12 de mayo de 2009

Además de todas las objeciones teóricas que se le pueden poner al nacionalismo, ideología reaccionaria como pocas, hay una crítica fundamental de la práctica del nacionalismo en el poder, sobre todo en sociedades post-heroicas, ricas y acomodadas como la nuestra:

Los políticos nacionalistas necesitan exaltar continuamente a su clientela con mensajes apocalípticos, agónicos, tremendistas, que poco tienen que ver con la realidad de la inmensa mayoría de la gente.

Cierto es que este comportamiento no es exclusivo de los nacionalistas, y que en alguna medida lo comparten todos quienes ejercen el poder y temen perderlo (quién no recuerda el dóberman del PSOE en la campaña del 96), pero yo tengo la impresión de que es aún más acusado en los nacionalistas, que atizan incensantemente el miedo a la pérdida de las esencias, de la identidad, y de no sé cuántas otras cualidades de ese tótem, paradójicamente eterno e inmutable, sobre el que gira todo su discurso político: el Pueblo.

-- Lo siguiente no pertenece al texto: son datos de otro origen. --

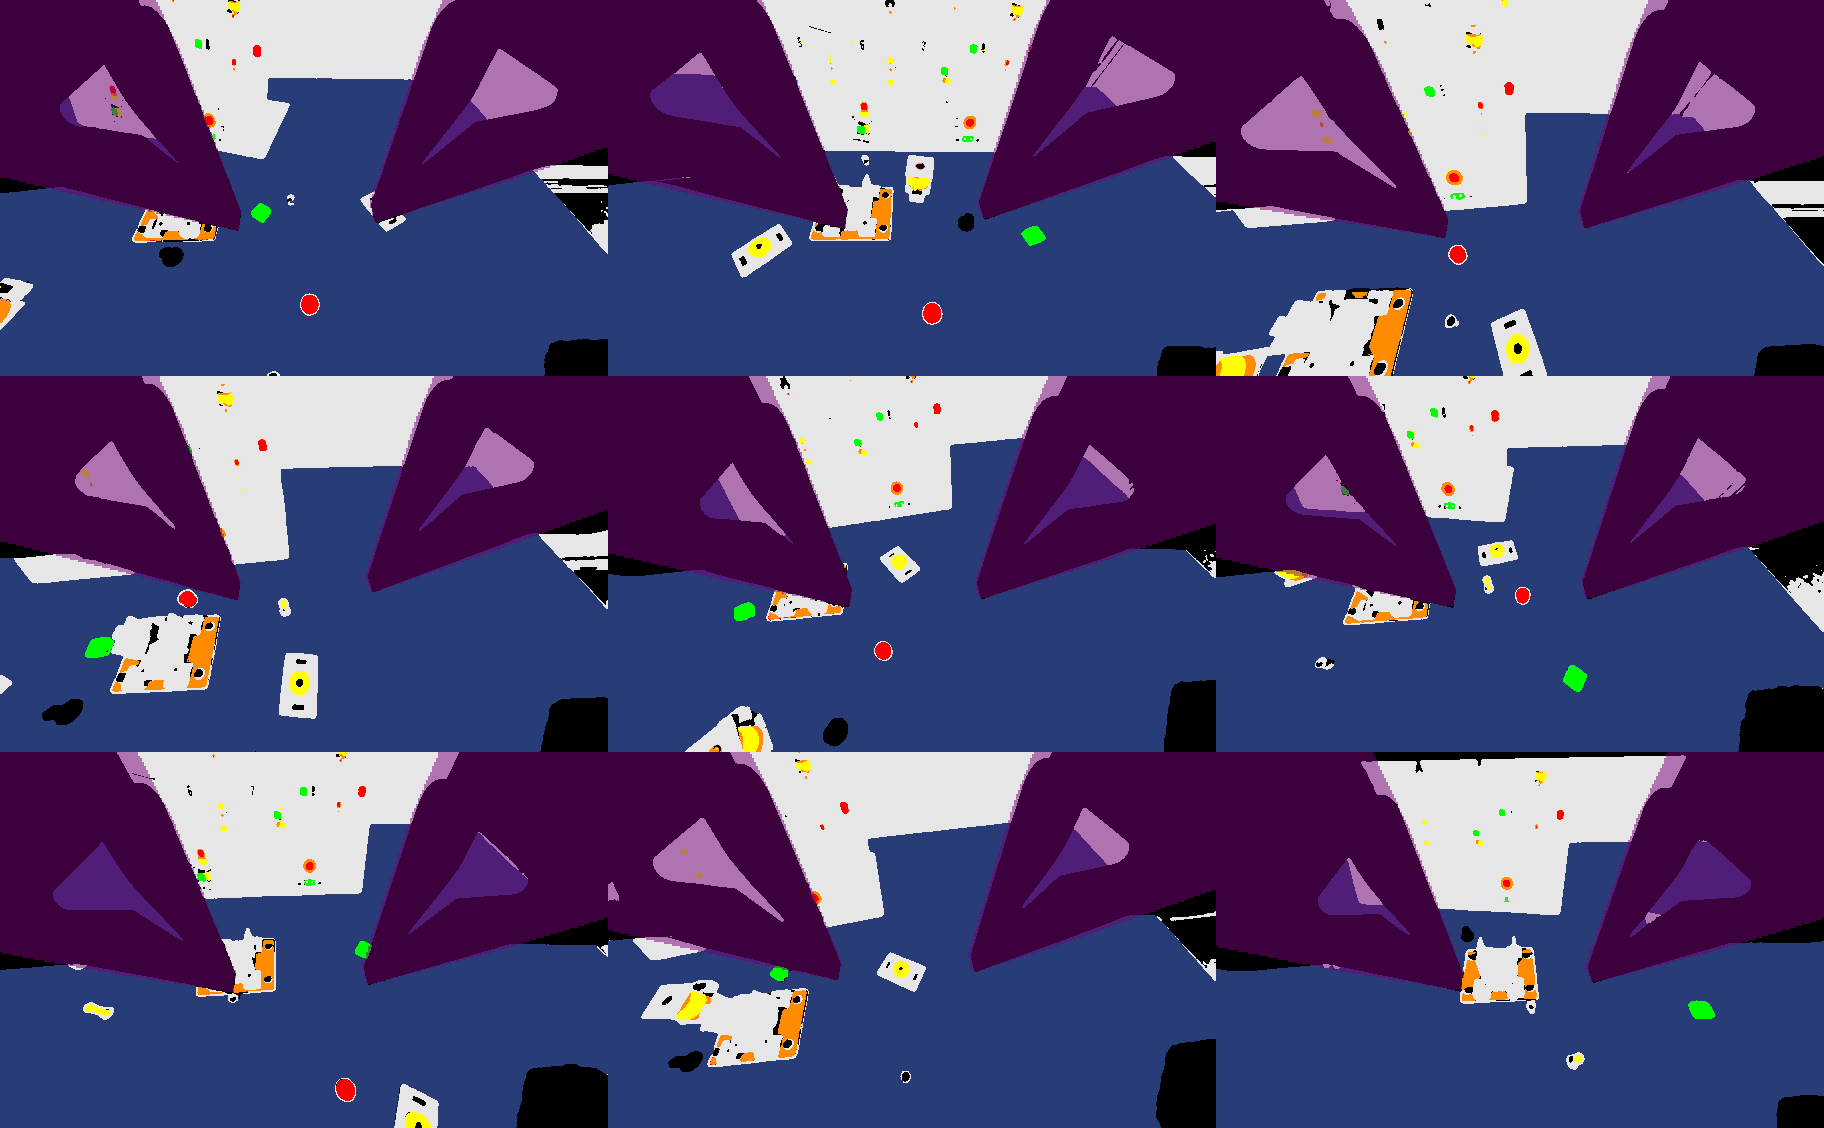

Aun sabiendo todo esto, y más teniendo en cuenta particular situación en el País Vasco, no por predecible deja de ser menos vergonzosa la pataleta histérica de Ibarretxe y compañía ahora que (¡por fin!) tienen que abandonar, al menos por un tiempo, el gobierno vasco.

Ruiz Soroa, tan lúcido como de costumbre, lo expresa perfectamente en su último artículo:

Ibarretxe, como un Alonso de Quijano moderno, y con él medio país, están atrapados en un texto, 'la novela de Euskadi', que cuenta nuestra realidad como un problema desmesurado, tan grande que se resuelve sólo con muertos, revoluciones, secesiones y demás hercúleas contribuciones. Euskadi es así la última novela de caballerías que se lee en serio en Europa, tan en serio que encandila la pasión de unos ciudadanos que, sin embargo, están a la cabeza de Europa en muchísimos indicadores de desarrollo social y humano modernos. Se comprueba en ello la verdad de la que se ha llamado 'ley de la importancia creciente de las sobras': cuanta más positividad existe en una sociedad, cuanto mejor se vive en ella, los restos o sobras de negatividad persistentes en su seno se perciben como más graves e intolerables. Probablemente tenemos menos problemas y conflictos que en ningún momento de nuestra historia pasada, vivimos como nunca nuestros padres soñaron poder hacer, y sin embargo nos sentimos rodeados de problemas y conflictos gigantescos y absorbentes. Si los viéramos como lo que son, como 'sobras' de escasa relevancia objetiva, probablemente los definiríamos mejor. Y los políticos podrían bajarse de la pasión por desfacer entuertos que duran siete mil años y por rescatar a gentiles naciones-doncellas, cerrar por fin la novela y encontrar causas o motores más humildes en la realidad prosaica que nos rodea.